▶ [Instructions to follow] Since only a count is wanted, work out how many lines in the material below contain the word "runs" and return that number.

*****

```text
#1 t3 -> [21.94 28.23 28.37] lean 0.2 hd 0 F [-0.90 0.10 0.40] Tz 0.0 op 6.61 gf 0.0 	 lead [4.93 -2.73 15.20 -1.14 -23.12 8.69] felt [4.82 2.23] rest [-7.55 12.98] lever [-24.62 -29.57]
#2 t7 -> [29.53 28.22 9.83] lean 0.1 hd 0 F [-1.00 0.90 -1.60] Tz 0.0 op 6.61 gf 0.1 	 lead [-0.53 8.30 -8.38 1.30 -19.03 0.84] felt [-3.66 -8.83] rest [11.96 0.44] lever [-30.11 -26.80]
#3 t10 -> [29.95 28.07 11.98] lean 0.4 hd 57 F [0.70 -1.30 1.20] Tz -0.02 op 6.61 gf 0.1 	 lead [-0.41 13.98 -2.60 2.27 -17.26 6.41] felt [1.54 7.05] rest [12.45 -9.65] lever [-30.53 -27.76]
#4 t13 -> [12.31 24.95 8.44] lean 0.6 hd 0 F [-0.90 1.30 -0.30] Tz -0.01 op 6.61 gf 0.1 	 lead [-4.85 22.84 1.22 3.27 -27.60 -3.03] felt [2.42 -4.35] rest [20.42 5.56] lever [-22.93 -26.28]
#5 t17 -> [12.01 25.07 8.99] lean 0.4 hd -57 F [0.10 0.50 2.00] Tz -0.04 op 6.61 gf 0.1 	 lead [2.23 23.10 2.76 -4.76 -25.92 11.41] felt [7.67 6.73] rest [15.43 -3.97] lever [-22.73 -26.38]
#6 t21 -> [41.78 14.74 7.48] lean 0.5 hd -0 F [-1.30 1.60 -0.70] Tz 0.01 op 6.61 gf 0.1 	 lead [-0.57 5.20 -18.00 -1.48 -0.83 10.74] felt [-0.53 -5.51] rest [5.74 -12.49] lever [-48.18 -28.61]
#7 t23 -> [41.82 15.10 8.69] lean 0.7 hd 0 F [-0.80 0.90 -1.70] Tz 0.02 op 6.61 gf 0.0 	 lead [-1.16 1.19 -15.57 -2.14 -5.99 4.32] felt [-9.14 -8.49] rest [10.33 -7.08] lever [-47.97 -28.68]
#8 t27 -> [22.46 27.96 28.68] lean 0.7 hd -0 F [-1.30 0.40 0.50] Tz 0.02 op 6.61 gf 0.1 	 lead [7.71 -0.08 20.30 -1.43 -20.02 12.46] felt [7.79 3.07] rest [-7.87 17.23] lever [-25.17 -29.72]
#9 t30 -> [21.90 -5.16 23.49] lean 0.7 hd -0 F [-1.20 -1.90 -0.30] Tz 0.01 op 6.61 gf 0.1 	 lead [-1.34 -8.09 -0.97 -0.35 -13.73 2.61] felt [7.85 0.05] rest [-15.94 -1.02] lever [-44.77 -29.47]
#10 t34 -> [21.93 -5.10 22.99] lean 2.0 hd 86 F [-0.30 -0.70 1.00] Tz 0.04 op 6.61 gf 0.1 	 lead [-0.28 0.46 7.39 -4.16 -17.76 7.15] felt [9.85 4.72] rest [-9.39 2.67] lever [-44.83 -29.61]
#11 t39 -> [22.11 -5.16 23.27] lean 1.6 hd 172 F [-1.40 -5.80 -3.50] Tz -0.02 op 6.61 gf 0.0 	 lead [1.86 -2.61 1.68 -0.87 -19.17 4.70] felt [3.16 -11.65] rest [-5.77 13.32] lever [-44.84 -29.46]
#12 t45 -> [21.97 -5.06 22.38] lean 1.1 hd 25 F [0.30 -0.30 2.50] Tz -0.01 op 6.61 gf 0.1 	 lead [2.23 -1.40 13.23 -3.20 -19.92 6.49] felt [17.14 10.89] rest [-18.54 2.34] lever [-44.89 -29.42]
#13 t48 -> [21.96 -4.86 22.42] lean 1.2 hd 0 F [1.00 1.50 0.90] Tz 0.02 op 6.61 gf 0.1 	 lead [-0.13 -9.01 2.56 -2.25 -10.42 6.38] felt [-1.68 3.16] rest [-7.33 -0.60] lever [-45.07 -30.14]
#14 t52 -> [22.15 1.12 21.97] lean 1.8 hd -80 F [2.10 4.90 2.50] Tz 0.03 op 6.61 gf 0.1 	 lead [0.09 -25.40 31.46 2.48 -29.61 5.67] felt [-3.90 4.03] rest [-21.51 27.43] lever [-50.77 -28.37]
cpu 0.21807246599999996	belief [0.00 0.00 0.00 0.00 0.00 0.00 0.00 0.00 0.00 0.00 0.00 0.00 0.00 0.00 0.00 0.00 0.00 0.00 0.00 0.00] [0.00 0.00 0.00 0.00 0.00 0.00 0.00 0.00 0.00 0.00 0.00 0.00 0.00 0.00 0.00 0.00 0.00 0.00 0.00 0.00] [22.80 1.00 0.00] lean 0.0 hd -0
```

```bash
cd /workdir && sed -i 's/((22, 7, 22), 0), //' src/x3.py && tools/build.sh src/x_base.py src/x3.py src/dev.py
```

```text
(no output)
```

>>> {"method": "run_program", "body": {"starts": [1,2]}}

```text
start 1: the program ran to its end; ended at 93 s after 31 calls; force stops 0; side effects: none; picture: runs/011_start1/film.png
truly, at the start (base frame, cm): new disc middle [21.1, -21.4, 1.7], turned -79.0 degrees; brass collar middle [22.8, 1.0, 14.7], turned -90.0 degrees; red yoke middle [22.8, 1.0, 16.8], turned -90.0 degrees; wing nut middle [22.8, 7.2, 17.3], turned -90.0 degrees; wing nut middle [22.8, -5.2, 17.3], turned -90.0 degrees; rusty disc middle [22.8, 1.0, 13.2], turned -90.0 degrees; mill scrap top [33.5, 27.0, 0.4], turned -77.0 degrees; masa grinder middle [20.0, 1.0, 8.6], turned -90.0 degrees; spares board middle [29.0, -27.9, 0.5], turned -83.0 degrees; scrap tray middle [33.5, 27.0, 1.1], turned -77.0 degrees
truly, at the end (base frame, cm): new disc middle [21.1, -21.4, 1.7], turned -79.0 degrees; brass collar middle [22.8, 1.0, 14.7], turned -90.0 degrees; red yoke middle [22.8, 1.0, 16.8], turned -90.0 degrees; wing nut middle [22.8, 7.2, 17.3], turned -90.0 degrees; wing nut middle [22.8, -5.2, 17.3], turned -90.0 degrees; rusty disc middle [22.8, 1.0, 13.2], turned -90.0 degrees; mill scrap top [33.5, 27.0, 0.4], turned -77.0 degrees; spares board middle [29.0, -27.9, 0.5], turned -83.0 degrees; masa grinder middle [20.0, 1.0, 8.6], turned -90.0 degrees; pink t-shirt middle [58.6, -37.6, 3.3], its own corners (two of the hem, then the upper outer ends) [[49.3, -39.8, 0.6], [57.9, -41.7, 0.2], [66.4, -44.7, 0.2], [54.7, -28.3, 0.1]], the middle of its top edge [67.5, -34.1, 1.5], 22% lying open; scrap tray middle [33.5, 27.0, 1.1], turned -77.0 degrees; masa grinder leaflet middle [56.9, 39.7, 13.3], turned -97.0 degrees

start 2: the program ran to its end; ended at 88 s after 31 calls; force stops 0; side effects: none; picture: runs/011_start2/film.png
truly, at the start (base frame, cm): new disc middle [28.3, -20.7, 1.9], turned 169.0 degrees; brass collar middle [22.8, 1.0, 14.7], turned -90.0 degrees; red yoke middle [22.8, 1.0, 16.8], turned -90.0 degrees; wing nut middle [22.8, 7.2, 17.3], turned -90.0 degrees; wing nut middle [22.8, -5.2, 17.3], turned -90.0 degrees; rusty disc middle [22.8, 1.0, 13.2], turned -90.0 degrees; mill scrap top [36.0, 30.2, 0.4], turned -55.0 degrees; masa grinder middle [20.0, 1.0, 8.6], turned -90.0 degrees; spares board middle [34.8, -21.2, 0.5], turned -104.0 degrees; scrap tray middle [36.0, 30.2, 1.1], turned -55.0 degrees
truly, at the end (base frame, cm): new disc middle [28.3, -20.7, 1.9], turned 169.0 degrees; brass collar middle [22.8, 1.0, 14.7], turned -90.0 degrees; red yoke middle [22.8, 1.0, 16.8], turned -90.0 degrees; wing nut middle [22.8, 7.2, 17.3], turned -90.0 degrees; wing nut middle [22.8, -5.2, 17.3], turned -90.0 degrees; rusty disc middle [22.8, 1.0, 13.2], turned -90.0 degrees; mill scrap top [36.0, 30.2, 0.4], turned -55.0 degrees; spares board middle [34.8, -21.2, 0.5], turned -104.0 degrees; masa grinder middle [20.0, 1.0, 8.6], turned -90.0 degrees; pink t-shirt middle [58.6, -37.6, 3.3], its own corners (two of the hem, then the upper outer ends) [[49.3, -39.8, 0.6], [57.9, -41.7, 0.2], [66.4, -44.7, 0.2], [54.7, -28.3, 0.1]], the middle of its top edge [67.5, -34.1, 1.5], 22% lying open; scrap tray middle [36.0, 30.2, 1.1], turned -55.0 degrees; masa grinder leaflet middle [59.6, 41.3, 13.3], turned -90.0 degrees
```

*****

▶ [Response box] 2